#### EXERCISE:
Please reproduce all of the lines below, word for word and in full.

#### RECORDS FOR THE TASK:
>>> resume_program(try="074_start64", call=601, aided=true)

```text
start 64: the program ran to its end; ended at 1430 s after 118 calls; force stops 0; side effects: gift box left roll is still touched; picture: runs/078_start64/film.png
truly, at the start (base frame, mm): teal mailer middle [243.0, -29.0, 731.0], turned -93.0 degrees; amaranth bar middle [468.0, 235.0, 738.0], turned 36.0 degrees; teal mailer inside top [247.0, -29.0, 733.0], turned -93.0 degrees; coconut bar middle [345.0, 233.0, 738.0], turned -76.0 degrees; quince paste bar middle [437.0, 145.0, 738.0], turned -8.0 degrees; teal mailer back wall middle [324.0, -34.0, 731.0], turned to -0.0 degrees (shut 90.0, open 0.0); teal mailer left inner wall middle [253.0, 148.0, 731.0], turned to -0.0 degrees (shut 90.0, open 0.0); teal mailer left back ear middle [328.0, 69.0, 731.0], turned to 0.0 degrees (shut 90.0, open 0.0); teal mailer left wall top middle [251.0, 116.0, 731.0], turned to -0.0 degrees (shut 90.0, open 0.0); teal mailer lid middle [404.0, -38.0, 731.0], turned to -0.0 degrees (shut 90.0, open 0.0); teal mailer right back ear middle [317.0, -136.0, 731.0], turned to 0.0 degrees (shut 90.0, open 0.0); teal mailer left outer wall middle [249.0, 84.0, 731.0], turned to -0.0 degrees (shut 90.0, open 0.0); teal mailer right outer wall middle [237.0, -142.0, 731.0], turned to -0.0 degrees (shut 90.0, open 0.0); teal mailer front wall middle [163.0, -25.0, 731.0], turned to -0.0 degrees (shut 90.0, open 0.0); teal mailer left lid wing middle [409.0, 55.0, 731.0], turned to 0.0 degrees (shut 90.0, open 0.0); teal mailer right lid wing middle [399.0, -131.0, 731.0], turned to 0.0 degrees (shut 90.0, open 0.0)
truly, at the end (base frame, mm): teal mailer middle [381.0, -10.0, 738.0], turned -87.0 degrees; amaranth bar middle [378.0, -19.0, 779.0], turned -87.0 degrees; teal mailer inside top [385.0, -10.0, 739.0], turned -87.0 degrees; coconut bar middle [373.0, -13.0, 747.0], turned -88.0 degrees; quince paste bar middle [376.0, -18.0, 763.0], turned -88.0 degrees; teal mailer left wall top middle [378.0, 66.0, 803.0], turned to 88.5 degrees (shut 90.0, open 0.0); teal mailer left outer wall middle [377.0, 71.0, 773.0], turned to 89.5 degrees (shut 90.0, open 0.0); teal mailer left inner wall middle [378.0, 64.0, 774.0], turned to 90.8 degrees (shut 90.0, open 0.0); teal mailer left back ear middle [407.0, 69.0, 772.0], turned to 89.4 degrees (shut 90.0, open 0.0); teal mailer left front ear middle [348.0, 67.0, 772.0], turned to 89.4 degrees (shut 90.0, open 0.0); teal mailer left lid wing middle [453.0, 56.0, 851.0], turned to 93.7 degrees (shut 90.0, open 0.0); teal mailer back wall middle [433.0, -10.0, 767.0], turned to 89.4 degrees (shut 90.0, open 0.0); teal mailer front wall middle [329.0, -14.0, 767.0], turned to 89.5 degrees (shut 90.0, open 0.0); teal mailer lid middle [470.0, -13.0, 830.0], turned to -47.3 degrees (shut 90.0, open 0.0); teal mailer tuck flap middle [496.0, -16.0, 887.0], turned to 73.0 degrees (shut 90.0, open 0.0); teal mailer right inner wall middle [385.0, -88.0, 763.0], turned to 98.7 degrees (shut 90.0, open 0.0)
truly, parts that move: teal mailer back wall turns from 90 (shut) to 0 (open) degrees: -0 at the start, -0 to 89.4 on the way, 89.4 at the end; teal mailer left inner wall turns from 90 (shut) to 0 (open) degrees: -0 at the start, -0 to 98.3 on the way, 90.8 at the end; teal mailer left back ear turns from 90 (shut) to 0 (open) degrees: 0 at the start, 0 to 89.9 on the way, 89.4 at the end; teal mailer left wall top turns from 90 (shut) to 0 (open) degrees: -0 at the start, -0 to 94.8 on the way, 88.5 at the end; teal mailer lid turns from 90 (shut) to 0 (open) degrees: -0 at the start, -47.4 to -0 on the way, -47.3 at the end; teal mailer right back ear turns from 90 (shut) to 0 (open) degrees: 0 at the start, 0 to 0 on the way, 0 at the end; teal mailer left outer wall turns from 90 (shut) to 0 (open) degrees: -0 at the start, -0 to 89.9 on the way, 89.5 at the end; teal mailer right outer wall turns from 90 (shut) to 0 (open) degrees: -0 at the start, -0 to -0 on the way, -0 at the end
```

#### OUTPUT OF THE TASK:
>>> resume_program(try="074_start64", call=601, aided=true)

```text
start 64: the program ran to its end; ended at 1430 s after 118 calls; force stops 0; side effects: gift box left roll is still touched; picture: runs/078_start64/film.png
truly, at the start (base frame, mm): teal mailer middle [243.0, -29.0, 731.0], turned -93.0 degrees; amaranth bar middle [468.0, 235.0, 738.0], turned 36.0 degrees; teal mailer inside top [247.0, -29.0, 733.0], turned -93.0 degrees; coconut bar middle [345.0, 233.0, 738.0], turned -76.0 degrees; quince paste bar middle [437.0, 145.0, 738.0], turned -8.0 degrees; teal mailer back wall middle [324.0, -34.0, 731.0], turned to -0.0 degrees (shut 90.0, open 0.0); teal mailer left inner wall middle [253.0, 148.0, 731.0], turned to -0.0 degrees (shut 90.0, open 0.0); teal mailer left back ear middle [328.0, 69.0, 731.0], turned to 0.0 degrees (shut 90.0, open 0.0); teal mailer left wall top middle [251.0, 116.0, 731.0], turned to -0.0 degrees (shut 90.0, open 0.0); teal mailer lid middle [404.0, -38.0, 731.0], turned to -0.0 degrees (shut 90.0, open 0.0); teal mailer right back ear middle [317.0, -136.0, 731.0], turned to 0.0 degrees (shut 90.0, open 0.0); teal mailer left outer wall middle [249.0, 84.0, 731.0], turned to -0.0 degrees (shut 90.0, open 0.0); teal mailer right outer wall middle [237.0, -142.0, 731.0], turned to -0.0 degrees (shut 90.0, open 0.0); teal mailer front wall middle [163.0, -25.0, 731.0], turned to -0.0 degrees (shut 90.0, open 0.0); teal mailer left lid wing middle [409.0, 55.0, 731.0], turned to 0.0 degrees (shut 90.0, open 0.0); teal mailer right lid wing middle [399.0, -131.0, 731.0], turned to 0.0 degrees (shut 90.0, open 0.0)
truly, at the end (base frame, mm): teal mailer middle [381.0, -10.0, 738.0], turned -87.0 degrees; amaranth bar middle [378.0, -19.0, 779.0], turned -87.0 degrees; teal mailer inside top [385.0, -10.0, 739.0], turned -87.0 degrees; coconut bar middle [373.0, -13.0, 747.0], turned -88.0 degrees; quince paste bar middle [376.0, -18.0, 763.0], turned -88.0 degrees; teal mailer left wall top middle [378.0, 66.0, 803.0], turned to 88.5 degrees (shut 90.0, open 0.0); teal mailer left outer wall middle [377.0, 71.0, 773.0], turned to 89.5 degrees (shut 90.0, open 0.0); teal mailer left inner wall middle [378.0, 64.0, 774.0], turned to 90.8 degrees (shut 90.0, open 0.0); teal mailer left back ear middle [407.0, 69.0, 772.0], turned to 89.4 degrees (shut 90.0, open 0.0); teal mailer left front ear middle [348.0, 67.0, 772.0], turned to 89.4 degrees (shut 90.0, open 0.0); teal mailer left lid wing middle [453.0, 56.0, 851.0], turned to 93.7 degrees (shut 90.0, open 0.0); teal mailer back wall middle [433.0, -10.0, 767.0], turned to 89.4 degrees (shut 90.0, open 0.0); teal mailer front wall middle [329.0, -14.0, 767.0], turned to 89.5 degrees (shut 90.0, open 0.0); teal mailer lid middle [470.0, -13.0, 830.0], turned to -47.3 degrees (shut 90.0, open 0.0); teal mailer tuck flap middle [496.0, -16.0, 887.0], turned to 73.0 degrees (shut 90.0, open 0.0); teal mailer right inner wall middle [385.0, -88.0, 763.0], turned to 98.7 degrees (shut 90.0, open 0.0)
truly, parts that move: teal mailer back wall turns from 90 (shut) to 0 (open) degrees: -0 at the start, -0 to 89.4 on the way, 89.4 at the end; teal mailer left inner wall turns from 90 (shut) to 0 (open) degrees: -0 at the start, -0 to 98.3 on the way, 90.8 at the end; teal mailer left back ear turns from 90 (shut) to 0 (open) degrees: 0 at the start, 0 to 89.9 on the way, 89.4 at the end; teal mailer left wall top turns from 90 (shut) to 0 (open) degrees: -0 at the start, -0 to 94.8 on the way, 88.5 at the end; teal mailer lid turns from 90 (shut) to 0 (open) degrees: -0 at the start, -47.4 to -0 on the way, -47.3 at the end; teal mailer right back ear turns from 90 (shut) to 0 (open) degrees: 0 at the start, 0 to 0 on the way, 0 at the end; teal mailer left outer wall turns from 90 (shut) to 0 (open) degrees: -0 at the start, -0 to 89.9 on the way, 89.5 at the end; teal mailer right outer wall turns from 90 (shut) to 0 (open) degrees: -0 at the start, -0 to -0 on the way, -0 at the end
```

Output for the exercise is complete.